SARAH Stamford never expected her 1971 diary to see the light of day or be read by anyone besides her.

That’s all about to change as her book Portland Place: Secret Diary of a BBC Secretary is published by Brown today.

The almost-forgotten diary, which was gathering dust in an attic, is set to be a literary hit and a national newspaper was acquired serialisation rights.

She only wrote the diary for one year of her life and it turned out to be quite a momentous one both for her and the BBC.

At the time she wrote it she was a 19-year-old living in a hostel with not much money to do much in the evening, a not entirely happy home background and in the throes of her first love affair with an older man.

She wrote it in 1971 but it was only very recently she discovered it again getting ready to move to Bridport she discovered it in her loft.

As she started leafing through the dusty pages the memories came flooding back and she was hooked.

She had documented life in an office with manual typewriters and no internet and what was happening in the BBC’s schools programming department.

The new secretary also noted the minutiae of life in the 1970s, where she shopped, what for and how much it cost.

She said: “It’s both a personal history and an enjoyable social history.”

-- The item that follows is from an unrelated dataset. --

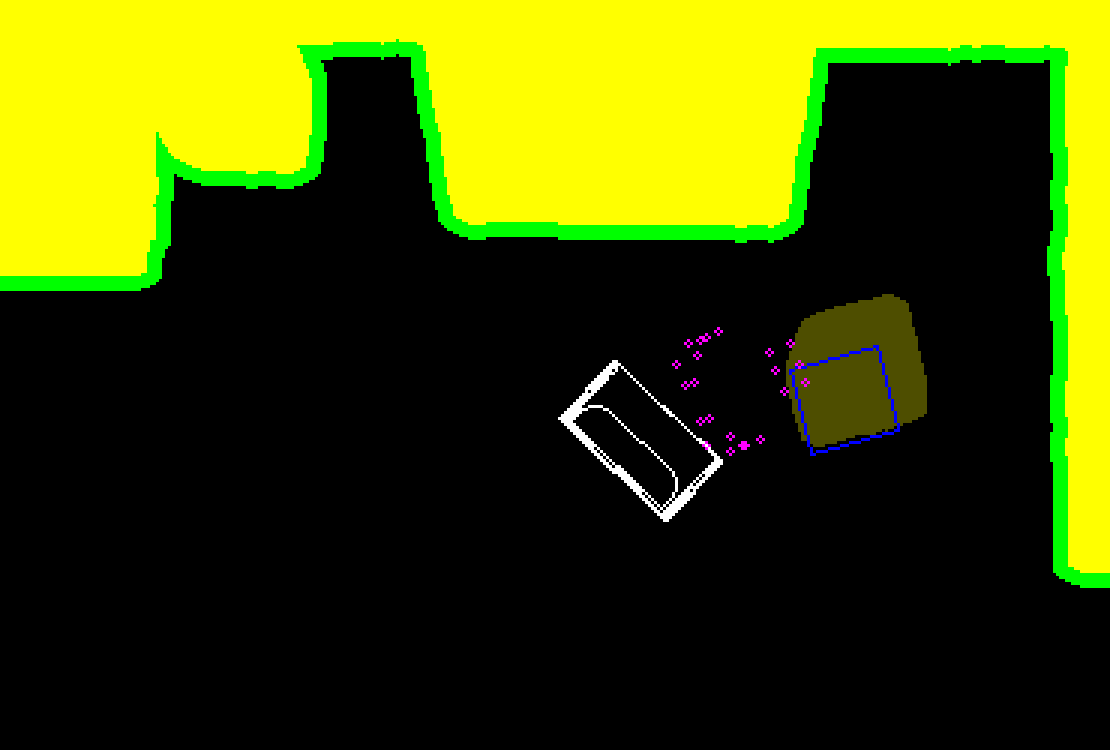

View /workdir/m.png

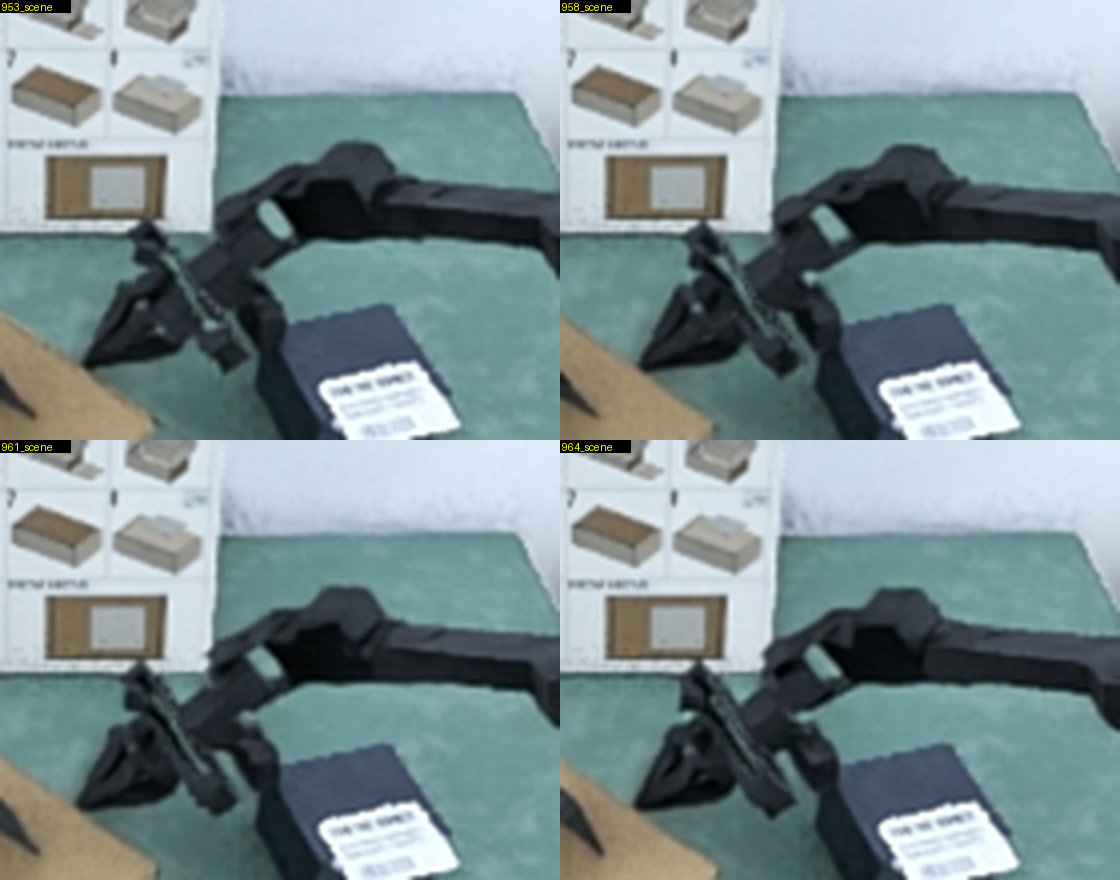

She said the contrast between her home life - where her father had remarried not altogether happily - and experiences of falling in love with a charming, older Irishman.

Sarah added that it’s abundantly clear she was rather naive and her experiences formed an ironic backdrop to what was going on in the BBC at the time - the controversial introduction of sex education programmes for primary school children.

She said: “It was all very innocent about bunnies and such but we were faced with a shoal of criticism.”

Sarah, now 64 and writing as Sarah Shaw, contacted some friends from her BBC days to have a laugh about her diary and they suggested she do something positive with it.

She typed it up and self published it and one of the friends passed it on to a literary agent who loved it.

She said: “It snowballed from there it was totally unexpected.

“I only wrote a diary that one year and I think I buried it because I thought it was something I didn’t want my children to read!”

Sarah earned her living as a secretary moving from company to company until her children were old enough for her to take on a Open University degree and a post graduate librarian qualification.

She has just retired from a post as a librarian at a Cambridge College.

Sarah will be signing copies of her book at Waterstones in Bridport from 10am to noon on June 11.

The Daily Telegraph has acquired the rights to the book.